Пятиступенчатая модель лечения
Хотя она и не была применена полностью, она, безусловно, имела место и помогла мне во время разговора сопоставлять мое вмешательство с потребностями больной. Наряду с этими структурными признаками, которые скорее статически позволяют определить потенциальные способности, процессуально мне помогла пятиступенчатая модель лечения: на какой ступени отношений находится больная? На какой стоит терапевт?
Началом послужила ступень наблюдения и дистанцирования, на которой она могла последовательно представить себя без вмешательств с моей стороны. На ступени инвентаризации я старался дополнительно к предъявляемым жалобам и симптомам мобилизовать и конструктивные способности. Ступень ситуативного ободрения послужила тому, чтобы так представить пациентке полученную информацию, что она, с одной стороны, снова нашла бы путь к своим способностям, а с другой — смогла принять это предложение также и в ее сегодняшней жизненной ситуации. Это означало, что она заинтересовалась моим предложением и начала говорить об этом с терапевтом, партнером и др., а также сама с собой и записывать свои мысли. Это соответствует ступени вербализации. На ступени расширения системы целей она начала меняться. Она пробовала сначала, вероятно, в фантазиях, а может быть, и в реальной жизни свои способности; увидела новые аспекты своей собственной жизни, училась вместе с тем находить новые пути выхода из болезни и нащупывала свое внутреннее равновесие.
Эти пять ступеней не являются единственным большим шагом, который человек может сделать лишь в рамках психотерапии и благодаря которому он сможет переструктурировать свою личность, они постоянно происходят в совместной жизни людей. Это малые шаги компромиссов, открывающие новые возможности и способности. Иметь в виду, каково значение терапевтического вмешательства, важно для реалистической оценки самих терапевтических возможностей. Это также много значит и для того, чтобы не предъявлять пациенту чрезмерных требований и дать ему действительно лишь то, в чем он нуждается в данный момент своей жизни, а это не всегда идентично тому, что терапевт хочет дать и что считает успехом. Хотя все три модели были представлены в разговоре с больной, я не стал давать ей все за один раз...
Вывод. Этот телефонный разговор, ставший сеансом психотерапии при нервном срыве, позволил вместе с тем определить границы возможностей. Не возникло необходимости терапевтически продлевать стадию привязанности и позволять больной дополнительную регрессию, как это было бы при стационарном лечении, например, суицидальных тенденций.

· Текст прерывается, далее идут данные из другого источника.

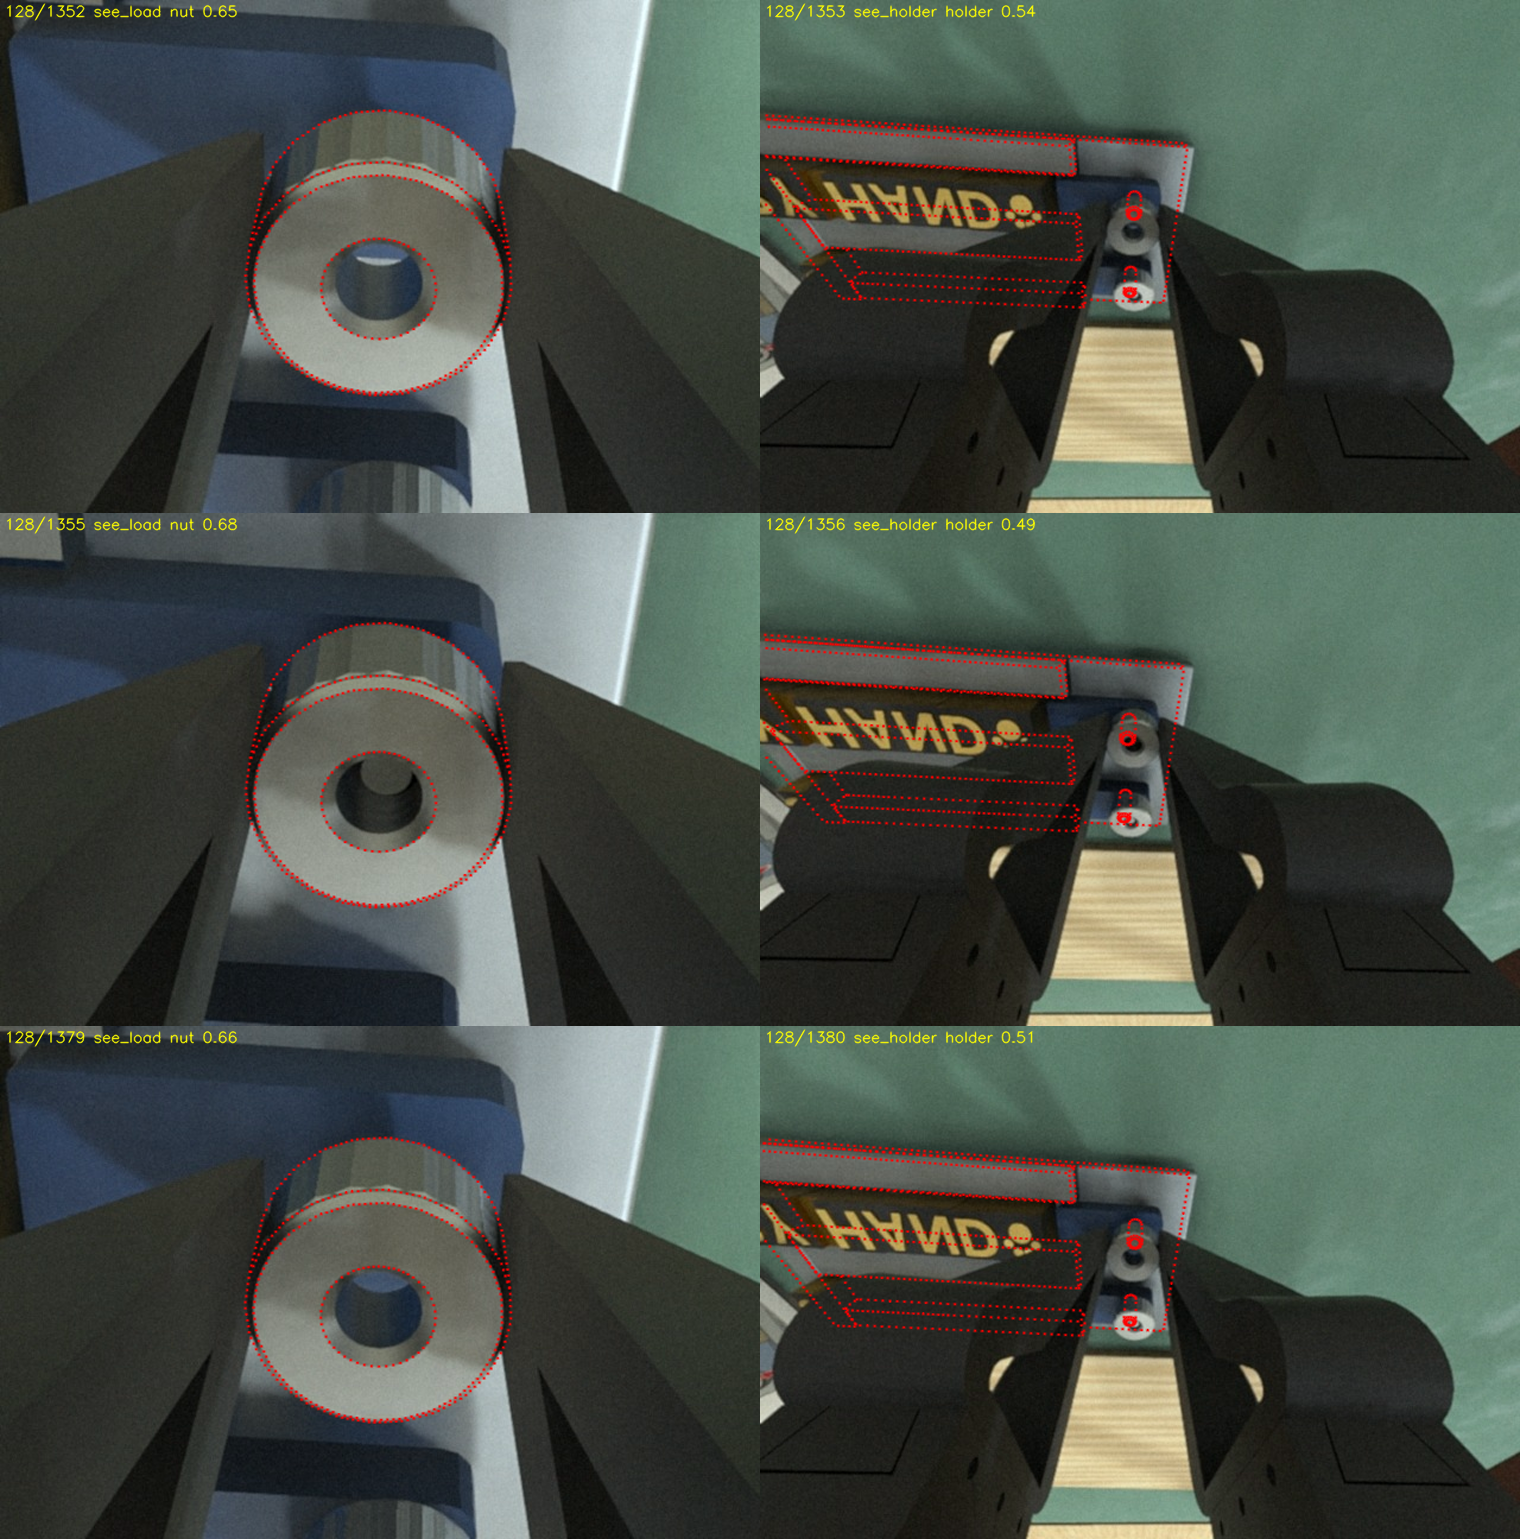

Не было цели прорабатывать с пациенткой ее актуальный и базовый конфликт, пусть даже только частично. Целью в большей степени было напомнить больной о ее собственном потенциале самопомощи, помочь осознать собственные способности и дать ей шанс сделать следующий шаг в ее собственном процессе развития, что содержало также для нее возможность отказаться от этого предложения.
Этот процесс консультирования имел признаки отделения при терапевтической готовности признать автономность собеседницы. Этот срыв, естественно, не решил ни одного конфликта, однако поставил перед больной ряд вопросов и предложил ей различные точки зрения, которые дали ей возможность узнать нечто новое о себе. Это означает также, что она могла научиться иначе обходиться с тревогами и терапевтами и что она, помимо способности все переносить, может развить еще и способность задавать вопросы, выражать тревоги и потребности и принимать то, что медики легко просматривают из-за их обусловленной рутинной работой односторонности: другую сторону болезни со всеми ее проявлениями в иных жизненных сферах: профессия/достижение, семья/контакты и будущее.